How to show the intersection of arbitrary compact sets is compact in a general metric space?

I understand that if you are working in $\mathbb{R}^n$, then the intersection of an arbitrary collection of compact sets is compact because it is closed and bounded. But what if you are not in $\mathbb{R}^n$? How can you show that the intersection of arbitrary compact sets in a general metric space is compact?

This is homework so I only need a hint. Thank you!

Solution 1:

Hint: A closed subset of a compact set is compact. What do you know about compact sets in Hausdorff spaces?

Solution 2:

Metric Spaces are Hausdorff, so compact sets are closed. Now, arbitrary intersection of closed sets are closed. So for every open cover of the intersection, we can get an extension to a cover for the whole metric space. Now just use the definition.

Solution 3:

Are you using the sequential compactness definition?

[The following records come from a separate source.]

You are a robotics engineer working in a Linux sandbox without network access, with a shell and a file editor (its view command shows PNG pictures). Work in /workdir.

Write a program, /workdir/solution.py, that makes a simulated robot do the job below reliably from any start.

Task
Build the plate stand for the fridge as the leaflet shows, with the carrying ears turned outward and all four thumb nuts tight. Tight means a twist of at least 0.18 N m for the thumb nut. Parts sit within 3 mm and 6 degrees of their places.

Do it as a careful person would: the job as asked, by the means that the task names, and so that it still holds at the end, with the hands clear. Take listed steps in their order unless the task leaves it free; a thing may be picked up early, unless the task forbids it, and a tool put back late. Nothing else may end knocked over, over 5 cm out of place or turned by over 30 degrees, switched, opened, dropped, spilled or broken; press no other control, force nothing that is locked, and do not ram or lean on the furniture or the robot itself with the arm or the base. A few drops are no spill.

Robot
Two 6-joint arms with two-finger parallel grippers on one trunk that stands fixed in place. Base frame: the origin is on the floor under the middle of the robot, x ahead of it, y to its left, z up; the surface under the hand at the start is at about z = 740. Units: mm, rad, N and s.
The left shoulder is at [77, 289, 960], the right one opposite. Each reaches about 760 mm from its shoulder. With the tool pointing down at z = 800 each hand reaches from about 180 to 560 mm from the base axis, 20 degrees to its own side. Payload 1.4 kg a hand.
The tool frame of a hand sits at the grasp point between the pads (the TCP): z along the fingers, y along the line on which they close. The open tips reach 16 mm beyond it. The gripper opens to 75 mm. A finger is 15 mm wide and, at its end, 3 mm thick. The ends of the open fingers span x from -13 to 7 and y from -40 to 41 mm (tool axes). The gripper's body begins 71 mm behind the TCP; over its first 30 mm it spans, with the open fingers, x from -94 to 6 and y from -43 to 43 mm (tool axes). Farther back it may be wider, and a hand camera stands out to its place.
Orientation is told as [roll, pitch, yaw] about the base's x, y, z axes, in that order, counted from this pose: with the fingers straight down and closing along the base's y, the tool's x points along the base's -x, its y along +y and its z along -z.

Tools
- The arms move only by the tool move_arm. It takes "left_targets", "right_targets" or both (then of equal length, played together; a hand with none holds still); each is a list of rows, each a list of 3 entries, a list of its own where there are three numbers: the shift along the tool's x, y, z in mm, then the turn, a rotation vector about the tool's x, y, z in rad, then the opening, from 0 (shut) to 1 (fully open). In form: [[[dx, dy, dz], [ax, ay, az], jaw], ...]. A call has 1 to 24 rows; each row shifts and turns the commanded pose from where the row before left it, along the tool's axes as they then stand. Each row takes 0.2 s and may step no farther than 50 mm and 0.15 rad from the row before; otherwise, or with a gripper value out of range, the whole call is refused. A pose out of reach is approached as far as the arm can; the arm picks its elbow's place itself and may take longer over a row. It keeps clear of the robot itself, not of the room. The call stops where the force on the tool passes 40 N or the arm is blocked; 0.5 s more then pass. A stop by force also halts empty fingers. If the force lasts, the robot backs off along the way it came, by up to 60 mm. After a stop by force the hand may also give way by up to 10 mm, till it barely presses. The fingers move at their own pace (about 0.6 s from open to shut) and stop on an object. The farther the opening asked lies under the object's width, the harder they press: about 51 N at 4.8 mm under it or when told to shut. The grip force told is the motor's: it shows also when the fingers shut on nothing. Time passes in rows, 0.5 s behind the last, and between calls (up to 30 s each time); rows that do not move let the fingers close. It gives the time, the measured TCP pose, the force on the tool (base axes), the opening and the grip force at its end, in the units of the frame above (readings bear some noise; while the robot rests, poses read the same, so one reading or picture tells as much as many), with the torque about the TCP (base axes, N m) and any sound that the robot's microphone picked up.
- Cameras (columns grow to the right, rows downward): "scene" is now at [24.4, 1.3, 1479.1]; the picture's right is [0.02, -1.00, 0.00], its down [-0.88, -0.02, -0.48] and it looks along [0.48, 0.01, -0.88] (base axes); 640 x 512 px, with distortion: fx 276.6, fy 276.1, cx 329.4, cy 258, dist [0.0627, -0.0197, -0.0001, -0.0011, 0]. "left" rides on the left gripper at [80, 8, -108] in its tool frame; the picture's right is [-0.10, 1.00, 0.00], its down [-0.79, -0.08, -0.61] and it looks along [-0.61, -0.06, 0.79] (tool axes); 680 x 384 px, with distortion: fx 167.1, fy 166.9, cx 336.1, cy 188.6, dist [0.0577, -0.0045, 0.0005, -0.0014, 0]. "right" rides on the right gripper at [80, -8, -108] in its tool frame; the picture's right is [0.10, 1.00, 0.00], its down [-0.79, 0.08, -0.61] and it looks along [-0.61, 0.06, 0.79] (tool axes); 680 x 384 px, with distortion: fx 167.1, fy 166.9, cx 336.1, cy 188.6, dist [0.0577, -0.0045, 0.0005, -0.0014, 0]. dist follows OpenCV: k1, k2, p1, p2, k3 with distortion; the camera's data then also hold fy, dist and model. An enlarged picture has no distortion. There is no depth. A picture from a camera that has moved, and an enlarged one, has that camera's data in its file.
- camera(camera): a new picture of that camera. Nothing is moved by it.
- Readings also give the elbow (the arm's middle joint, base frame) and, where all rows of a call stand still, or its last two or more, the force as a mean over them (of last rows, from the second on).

Any sequence in the intersection will be a sequence in any one of those particular compact sets, say $A$, in the intersection. This has a convergent subsequence in $A$ and since the intersection of closed sets is closed (and compact sets are closed in metric spaces), this same subsequence must converge in the intersection.

Solution 4:

Let $\{x(n)\}$ be any sequence in the intersection of compact subspaces of $X$. Then $\{x(n)\}$ is a member of every compact subspace individually. Compact spaces are closed in general hence every subspace contains the limit of the sequence. Now since arbitrary intersection of closed sets is closed this implies that the intersection is also closed. Hence $n$ contains the limit of $\{x(n)\}$ and hence converges. Since $\{x(n)\}$ is any general sequence in the intersection which converges (hence has a convergent subsequence) makes it compact by the sequential criteria. This approach seems good for your homework.